The Georgia nonprofit's inflated job count is among persisting errors in the government's latest effort to measure the effect of the $787 billion stimulus plan despite White House promises last week that the new data would undergo an "extensive review" to root out errors discovered in an earlier report.

About two-thirds of the 14,506 jobs claimed to be saved under one federal office, the Administration for Children and Families at Health and Human Services, actually weren't saved at all, according to a review of the latest data by The Associated Press. Instead, that figure includes more than 9,300 existing employees in hundreds of local agencies who received pay raises and benefits and whose jobs weren't saved.

That type of accounting was found in an earlier AP review of stimulus jobs, which the Obama administration said was misleading because most of the government's job-counting errors were being fixed in the new data.

The administration now acknowledges overcounting in the new numbers for the HHS program. Elizabeth Oxhorn, a spokeswoman for the White House recovery office, said the Obama administration was reviewing the Head Start data "to determine how and if it will be counted."

But officials defended the practice of counting raises as saved jobs.

"If I give you a raise, it is going to save a portion of your job," HHS spokesman Luis Rosero said.

The latest stimulus report, released Friday, significantly overstates the number of jobs spared with money from programs serving families and children, mostly the Head Start preschool program. The report shows hundreds of the programs used nearly $323 million to provide pay raises and other benefits to their existing employees.

The raises themselves were appropriate: the stimulus law set aside money for Head Start salary increases. But converting that number into jobs proved difficult. The Obama administration told Head Start officials to consider a fraction of each employee as a job saved.

"That's more than ridiculous," said Antonia Ferrier, a spokeswoman for Republican House Minority Leader John Boehner.

Many Head Start programs around the country went further, counting everyone who received a raise as a job saved.

"It's a glitch in the system," said Ben Allen, the research director at the National Head Start Association. "There was some misunderstanding among some in the Head Start community about completing the reporting requirements."

Allen said a cost-of-living adjustment "may not be viewed traditionally as a job saved, but one could interpret it that, by providing COLA, you're retaining staff."

The Bergen County Community Action Program in Hackensack, N.J., noted the nearly $213,000 it received went to cover raises for existing staff only, but it also reported saving 85 jobs.

At Southwest Georgia Community Action Council in Moultrie, Ga., director Myrtis Mulkey-Ndawula said she followed the guidelines the Obama administration provided.

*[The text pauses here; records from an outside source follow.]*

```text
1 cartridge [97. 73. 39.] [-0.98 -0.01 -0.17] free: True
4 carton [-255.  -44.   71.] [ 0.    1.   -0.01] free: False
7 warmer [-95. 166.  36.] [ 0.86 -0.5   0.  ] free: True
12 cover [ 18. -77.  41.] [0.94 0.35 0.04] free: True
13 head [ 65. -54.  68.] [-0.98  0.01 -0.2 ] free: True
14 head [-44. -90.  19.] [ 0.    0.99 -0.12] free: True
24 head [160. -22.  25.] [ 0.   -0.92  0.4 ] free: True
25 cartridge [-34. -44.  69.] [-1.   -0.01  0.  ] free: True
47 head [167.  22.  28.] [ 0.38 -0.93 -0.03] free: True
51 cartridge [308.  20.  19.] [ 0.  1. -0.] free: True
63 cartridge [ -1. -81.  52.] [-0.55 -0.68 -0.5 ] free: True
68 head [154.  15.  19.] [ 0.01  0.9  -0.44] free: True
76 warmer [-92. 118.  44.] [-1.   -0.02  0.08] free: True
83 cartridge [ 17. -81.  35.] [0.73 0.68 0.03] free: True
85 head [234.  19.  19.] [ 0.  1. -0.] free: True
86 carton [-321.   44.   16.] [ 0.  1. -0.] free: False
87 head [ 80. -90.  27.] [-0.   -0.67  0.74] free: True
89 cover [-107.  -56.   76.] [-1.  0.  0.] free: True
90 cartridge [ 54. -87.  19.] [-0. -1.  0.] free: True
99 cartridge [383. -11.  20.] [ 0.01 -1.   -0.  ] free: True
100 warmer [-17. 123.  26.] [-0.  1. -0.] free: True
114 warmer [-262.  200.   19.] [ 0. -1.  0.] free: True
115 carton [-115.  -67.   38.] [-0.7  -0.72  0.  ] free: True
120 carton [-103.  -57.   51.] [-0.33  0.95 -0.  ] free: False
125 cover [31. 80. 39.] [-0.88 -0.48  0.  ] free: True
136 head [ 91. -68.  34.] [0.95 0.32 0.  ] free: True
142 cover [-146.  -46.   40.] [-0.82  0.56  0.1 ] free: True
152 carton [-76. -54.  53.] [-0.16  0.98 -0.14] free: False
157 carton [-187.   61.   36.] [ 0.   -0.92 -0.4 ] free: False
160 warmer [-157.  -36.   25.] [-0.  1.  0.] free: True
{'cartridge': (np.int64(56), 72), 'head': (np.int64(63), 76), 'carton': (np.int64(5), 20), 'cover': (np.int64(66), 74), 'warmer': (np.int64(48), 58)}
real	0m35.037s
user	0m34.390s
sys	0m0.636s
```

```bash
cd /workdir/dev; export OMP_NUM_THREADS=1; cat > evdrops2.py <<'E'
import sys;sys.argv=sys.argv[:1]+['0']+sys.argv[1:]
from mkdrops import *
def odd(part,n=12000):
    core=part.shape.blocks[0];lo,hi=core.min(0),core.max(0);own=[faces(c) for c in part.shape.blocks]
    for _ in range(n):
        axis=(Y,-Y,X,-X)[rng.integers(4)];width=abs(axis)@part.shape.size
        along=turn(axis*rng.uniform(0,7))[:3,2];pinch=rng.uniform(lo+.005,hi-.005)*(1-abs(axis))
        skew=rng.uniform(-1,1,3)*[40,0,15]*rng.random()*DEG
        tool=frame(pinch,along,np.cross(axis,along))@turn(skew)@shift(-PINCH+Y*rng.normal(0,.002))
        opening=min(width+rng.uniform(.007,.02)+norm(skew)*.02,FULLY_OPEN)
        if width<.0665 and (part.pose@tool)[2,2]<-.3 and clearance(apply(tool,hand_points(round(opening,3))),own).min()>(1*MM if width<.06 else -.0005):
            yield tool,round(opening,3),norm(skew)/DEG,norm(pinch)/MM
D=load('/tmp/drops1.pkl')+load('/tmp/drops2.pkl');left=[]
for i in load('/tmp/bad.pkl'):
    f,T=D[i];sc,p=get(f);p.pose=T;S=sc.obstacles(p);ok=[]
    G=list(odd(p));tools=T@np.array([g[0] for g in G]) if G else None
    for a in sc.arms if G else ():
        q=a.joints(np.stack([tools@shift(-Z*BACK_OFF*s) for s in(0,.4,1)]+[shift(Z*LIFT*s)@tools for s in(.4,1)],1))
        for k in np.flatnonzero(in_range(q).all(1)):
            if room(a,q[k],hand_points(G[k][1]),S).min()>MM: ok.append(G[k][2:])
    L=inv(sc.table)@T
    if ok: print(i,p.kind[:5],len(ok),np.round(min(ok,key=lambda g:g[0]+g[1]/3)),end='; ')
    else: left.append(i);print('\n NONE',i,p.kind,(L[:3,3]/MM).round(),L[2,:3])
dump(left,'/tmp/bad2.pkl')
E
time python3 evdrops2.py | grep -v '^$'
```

She said she multiplied the 508 employees by 1.84 the percentage pay raise they received and came up with 935 jobs saved.

"I would say it's confusing at best," she said. "But we followed the instructions we were given."

Ed DeSeve, who oversees the stimulus at the White House, said the Head Start numbers "represent a few percent of all jobs reported" and said the problems would probably be balanced out by other errors that underreported jobs.

"So we don't expect any corrections to this data to meaningfully impact the total 640,000 direct jobs," DeSeve said.

More than 250 other community agencies in the U.S. similarly reported saving jobs when using the money to give pay raises, to pay for training and continuing education, to extend employee work hours or to buy equipment, according to their spending reports.

Other agencies didn't count the raises as jobs saved, reporting zero jobs.

Last week's stimulus report claimed 640,000 jobs saved or created by the economic recovery plan so far. Those jobs came from 156,614 federal contracts, grants and loans awarded to more than 62,000 recipients, worth a total of $215 billion.

Obama has promised the stimulus would save or create 3.5 million jobs by the end of next year, and the data released Friday represented the first head count toward that goal.

© MMIX The Associated Press. All Rights Reserved. This material may not be published, broadcast, rewritten, or redistributed.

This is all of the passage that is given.